Grudgingly, they correct a mistake now and then - but bury the tiny corrections deep in the paper so nobody finds them. Formulaicly they publish each day a few selected and heavily edited letters from readers, to create the impression they care what readers think. But they don't. They want you to shut up and listen to them. They don't want to listen to you.

But now, increasingly, you aren't listening to them either. Good. That's healthy.
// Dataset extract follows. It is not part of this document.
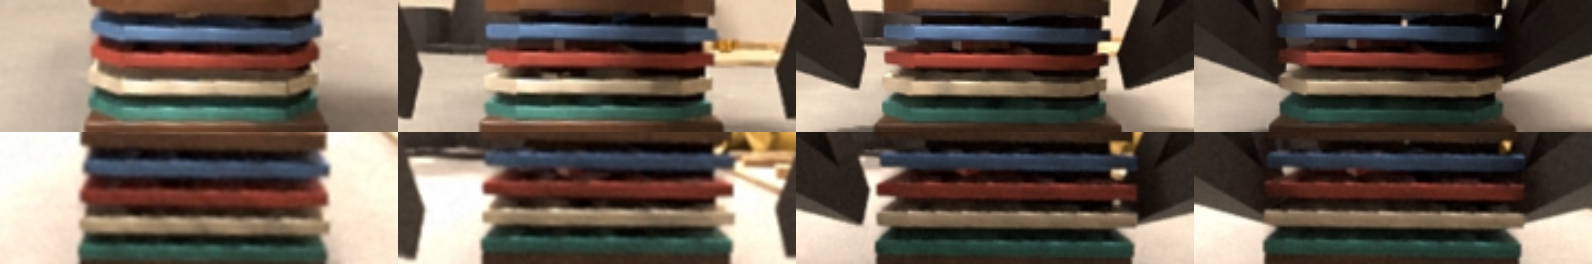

Now I believe that blogs will increasingly become journalism. Right now, most news-oriented blogs are punditry rather than reporting, though some of the better blogs do sometimes provide original reporting. I've done original reporting here, most often related to the state budget and tax debate over the last four years, digging out and reporting facts and data ahead of the mainstream media on many occasions. I suspect over time bloggers will increasingly add original reporting to their blogs to go with the large helping of punditry.

I can see a day coming when your local newspaper faces real competition from an Internet-only publication, a newsblog if you will, that carries reporting as well as commentary. It will be updated continuously as developments warrant, include digital pictures and audio and video reports created in the field by reporters on the scene and posted instantly to the newsblog via wireless Internet access. It will combine the immediacy of TV with depth of print - and, newsblogs will not face the space limitations that newspaper editors face each day, allowing newsblogs to publish offer longer, more in-depth reports more frequently. Newsblog reports will be heavily linked to source documents and materials - cyberfootnoting that will instantly enhance readers' perceptions of credibility (and put pressure on reporters to get the facts right). And it gets better. The newsblogs will allow readers to comment and interact with the writers and each other - a feature newspapers can't match. It will be cheaper to produce than a newspaper, and cheaper to distribute. And offer a much better reading experience. And as newspapers continue to see their circulation shrink, newsblogs will thrive.

If we're lucky, newsblogs won't change traditional journalism. They'll replace it.

UPDATE: Michael Williams says newsblogs need a feasible business model. He's right, of course. I sketched a proposal and posted it in the comments.